The servicer will make reasonable efforts to collect all payments due on the receivables held by any trust and will, consistent with the accompanying Pooling and Servicing Agreement and Trust Sale and Servicing Agreement, follow the collection procedures it follows for comparable motor vehicle receivables that it services for itself or others. See“Legal Aspects of the Receivables”in this prospectus.
If the payment remains outstanding, the servicer mails an initial notice of overdue payment to the obligor on or about the eighth day following the due date.

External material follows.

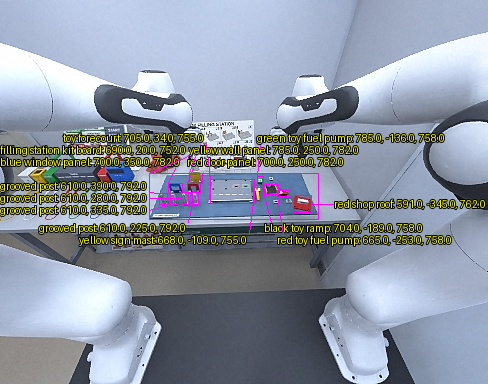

Obligors whose payment remains delinquent for a specified period following the payment due date are assigned to the low risk collections group. While most accounts are assigned to the low risk collections group between five and 15 days past due, the determinations as to the exact timing of that assignment is made based on the application of an algorithm to the payment history of that obligor in respect of the relevant account. The low risk collection teams contact obligors using an automated dialing system. Currently, 100% of the low risk collections are outsourced to Genpact and Sykes Enterprises, Incorporated, or“Sykes” (formerly ICT Group), third parties with which Ally Servicing contracts for the provision of collection related services. Genpact and Sykes act under the direct supervision of Ally Servicing and are required to follow the servicer’s servicing policies. Genpact has been providing this service to Ally Servicing since July 2008. In February 2010, Sykes acquired ICT Group, which had been providing this service to Ally Servicing since April 2007.
Based on the algorithm, responsibility for calls on these accounts progress to the early high risk collections group at differing times but generally at no later than 31 days past due. The early high risk collection teams attempt to establish contact with the obligor by telephone and continue to attempt to obtain payment. Currently, all of the early high risk collections are outsourced to Genpact and Sykes.
Based on the algorithm, responsibility for calls on these accounts progress to the high risk collections group at differing times but generally at 46 to 47 days past due. The high risk collection teams attempt to establish contact with the obligor by telephone and continue to attempt to obtain payment. Currently, accounts ranging from 46 to 59 days past due are outsourced to Sykes and Teleperformance, a third party with which Ally Servicing contracts for the provision of collection related services. Teleperformance acts under the direct supervision of Ally Servicing and is required to follow the servicer’s servicing policies. Teleperformance has been providing this service to Ally Servicing since December 2009. Collection activity for accounts in excess of 59 days past due is performed by Ally Servicing.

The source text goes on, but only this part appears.